The professional me is up by 4:15 p.m. I’ve already washed and dried my own personal protection. I’ve got this routine of cleaning my gear and myself right when I get home and before I go to bed. I feel like a soldier folding my parachute. It’s on me to make sure my equipment is all safe and ready to use again the next day. It’s a good detox for me: come home, clean my gear, and shower. This process gives me a mental break from being a professional so I can get back to my personal life. My shoes are left at the front door in a bucket of bleach. Clothes folded inside out and put in the hamper. I then take my gear and inspect it. Nothing changes. Pack it away. Now I can say hello to my wife and dogs and garden. I work three to four shifts and a minimum of 12 hours each. I’d say most of us nurses have PTSD. When COVID-19 patients are really sick, they lay prone for days to help remove fluid in the lungs. Their lungs are so sensitive that the weight of their own heart sitting against the lungs makes it so they can’t breathe. I remember hearing about nurses training themselves to sleep prone. That’s my mentality—I sleep prone now.

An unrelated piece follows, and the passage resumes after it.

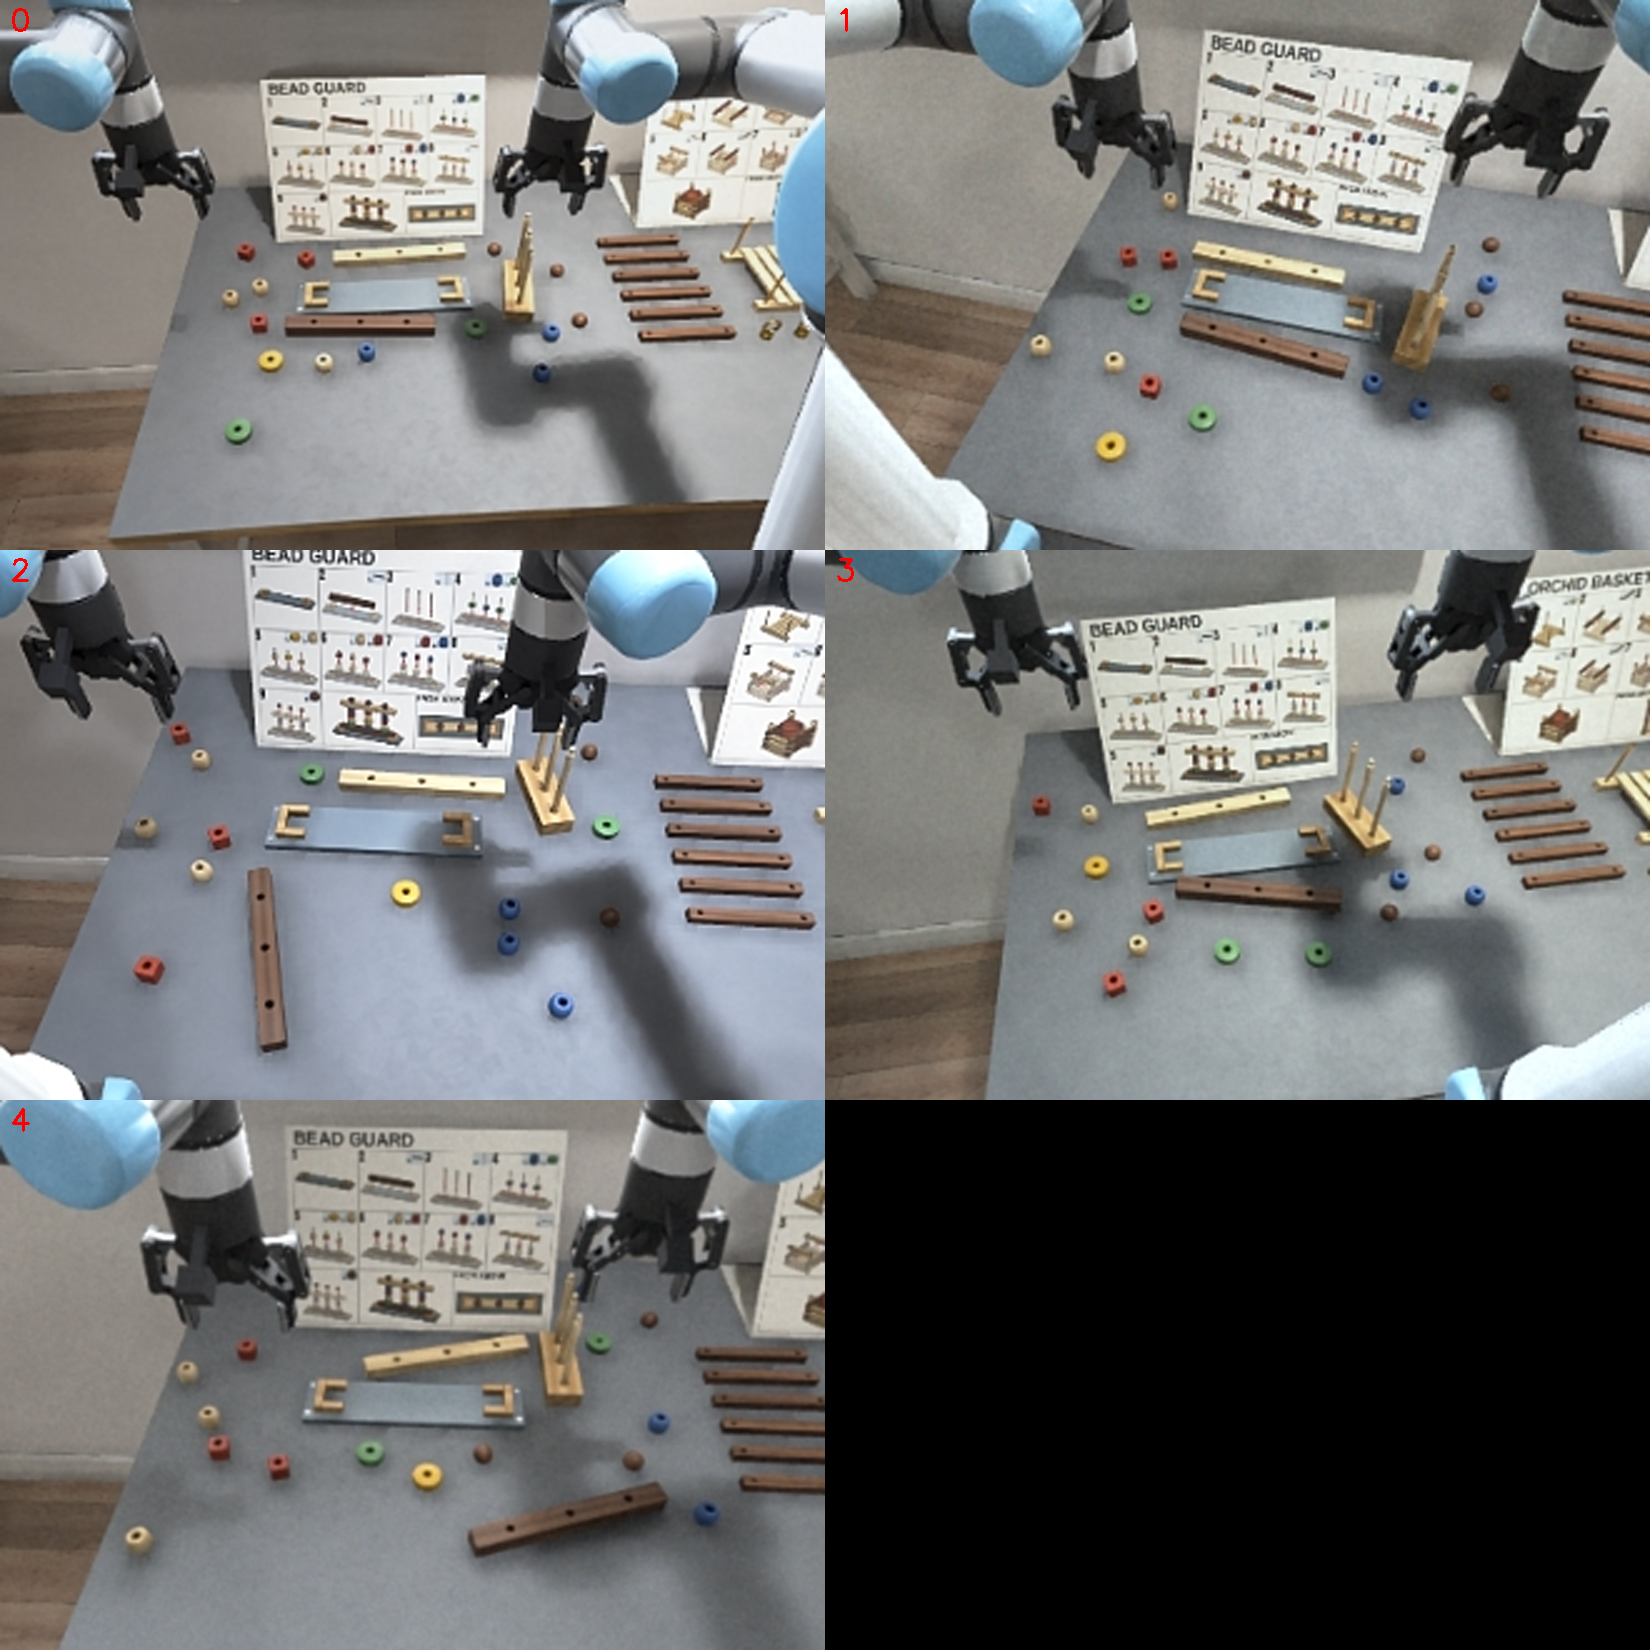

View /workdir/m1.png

What are your plans as we return to “normal?”

What’s normal? I’ve never believed normal means you’re without scars. With stroke and neuro patients, it’s easy to focus on the boulder in the road and not how the journey continues. Normal life is when you can walk around the boulder. It will always be there. I want to make sure I can use my COVID-19 experience and my graduate degree to help others get back to life. As a stroke and neuro nurse, my job is to teach my patients how not to come back. I want to help people get back to normal. I want to help industries learn how to work again. How does normal life continue? By looking at safety and education.